"Saliva" is een zelfstandig naamwoord.
De fonetische transcriptie in het Internationaal Fonetisch Alfabet (IPA) is: /saˈliβa/.
Het Spaanse woord "saliva" vertaalt naar het Nederlands als "speeksel".
In het Spaans verwijst "saliva" naar het vocht dat door de speekselklieren in de mond wordt geproduceerd. Het speelt een cruciale rol in de spijsvertering, het bevochtigen van voedsel en het helpen bij de smaakperceptie. In termen van gebruiksfrequentie wordt "saliva" zowel in geschreven als in mondelinge context vaak aangetroffen, vooral in medische of biologische discussies.
La saliva es esencial para la digestión de los alimentos.
(Speeksel is essentieel voor de vertering van voedsel.)
La cantidad de saliva puede variar dependiendo de la persona.

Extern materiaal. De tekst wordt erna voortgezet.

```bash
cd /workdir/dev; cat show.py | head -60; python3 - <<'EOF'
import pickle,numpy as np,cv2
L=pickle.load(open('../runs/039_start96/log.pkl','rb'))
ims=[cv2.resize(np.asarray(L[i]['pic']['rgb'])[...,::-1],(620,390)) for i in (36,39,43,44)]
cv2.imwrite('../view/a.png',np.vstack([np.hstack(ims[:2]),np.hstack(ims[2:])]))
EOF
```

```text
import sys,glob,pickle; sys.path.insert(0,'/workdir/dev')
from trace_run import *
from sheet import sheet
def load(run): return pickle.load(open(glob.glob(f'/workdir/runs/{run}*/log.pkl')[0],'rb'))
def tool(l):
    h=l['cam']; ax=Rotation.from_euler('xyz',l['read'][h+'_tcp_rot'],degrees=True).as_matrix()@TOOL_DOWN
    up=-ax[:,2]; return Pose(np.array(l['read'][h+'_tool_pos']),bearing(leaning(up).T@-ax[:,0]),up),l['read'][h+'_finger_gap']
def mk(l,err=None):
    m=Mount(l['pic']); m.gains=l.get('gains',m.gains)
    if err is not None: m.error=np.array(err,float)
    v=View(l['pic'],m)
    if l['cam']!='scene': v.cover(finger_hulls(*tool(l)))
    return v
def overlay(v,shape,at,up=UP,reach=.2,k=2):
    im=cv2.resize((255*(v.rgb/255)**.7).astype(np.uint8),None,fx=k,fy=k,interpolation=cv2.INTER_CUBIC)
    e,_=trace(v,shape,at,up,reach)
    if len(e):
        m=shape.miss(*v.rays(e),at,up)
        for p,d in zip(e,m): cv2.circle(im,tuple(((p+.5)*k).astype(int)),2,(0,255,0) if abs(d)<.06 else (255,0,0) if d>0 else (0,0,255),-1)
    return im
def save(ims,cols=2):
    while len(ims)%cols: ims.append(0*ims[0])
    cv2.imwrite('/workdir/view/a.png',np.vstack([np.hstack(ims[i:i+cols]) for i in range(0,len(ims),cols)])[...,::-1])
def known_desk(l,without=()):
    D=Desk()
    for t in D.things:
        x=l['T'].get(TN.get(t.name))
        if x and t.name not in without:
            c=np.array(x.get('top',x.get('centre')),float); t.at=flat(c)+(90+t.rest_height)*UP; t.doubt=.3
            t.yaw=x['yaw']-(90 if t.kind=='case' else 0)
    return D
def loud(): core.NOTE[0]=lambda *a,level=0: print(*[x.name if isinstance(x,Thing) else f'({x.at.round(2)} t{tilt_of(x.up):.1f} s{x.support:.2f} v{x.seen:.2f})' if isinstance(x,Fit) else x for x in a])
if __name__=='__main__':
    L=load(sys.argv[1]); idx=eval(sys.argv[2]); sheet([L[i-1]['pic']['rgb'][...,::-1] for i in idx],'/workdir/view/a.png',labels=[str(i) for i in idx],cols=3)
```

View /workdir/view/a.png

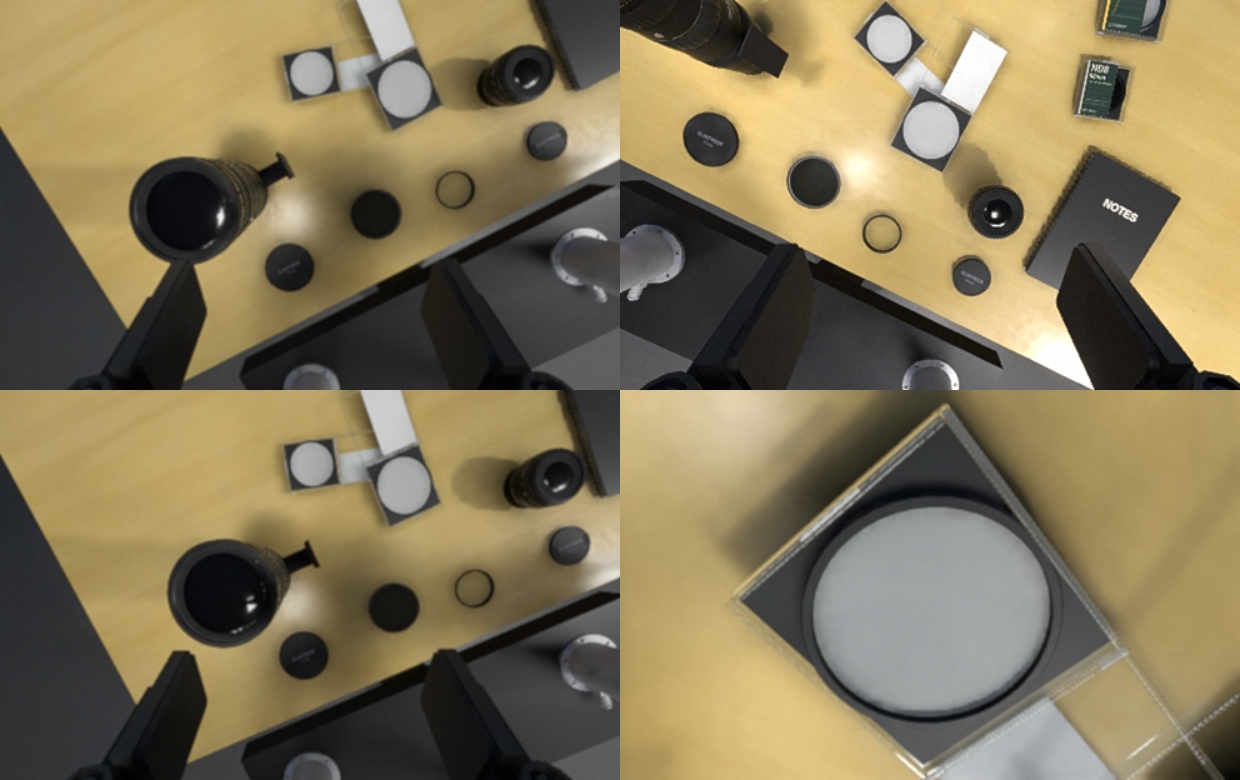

(De hoeveelheid speeksel kan variëren, afhankelijk van de persoon.)
La saliva ayuda a mantener la salud dental.
(Speeksel helpt de tandgezondheid te behouden.)
Hoewel "saliva" niet vaak voorkomt in idiomatische uitdrukkingen, zijn er enkele uitdrukkingen waarin het woord in een bredere context kan worden gebruikt, vooral als het gaat om gezondheid en spijsvertering.
Tener la boca llena de saliva significa que estás nervioso.
(Een mond vol speeksel hebben betekent dat je nerveus bent.)
A veces, la saliva puede ser un indicador de la salud oral.
(Soms kan speeksel een indicatie zijn van de mondgezondheid.)
Saliva es el primer paso en el proceso de digestión.
(Speeksel is de eerste stap in het spijsverteringsproces.)
Het woord "saliva" komt van het Latijnse "saliva", dat een vergelijkbare betekenis had. Het is verwant aan "salivarius", dat betrekking heeft op speeksel.
Met deze informatie heb je een uitgebreid overzicht van het woord "saliva" in het Spaans, inclusief betekenis, gebruik, etymologie en een aantal contextuele voorbeelden.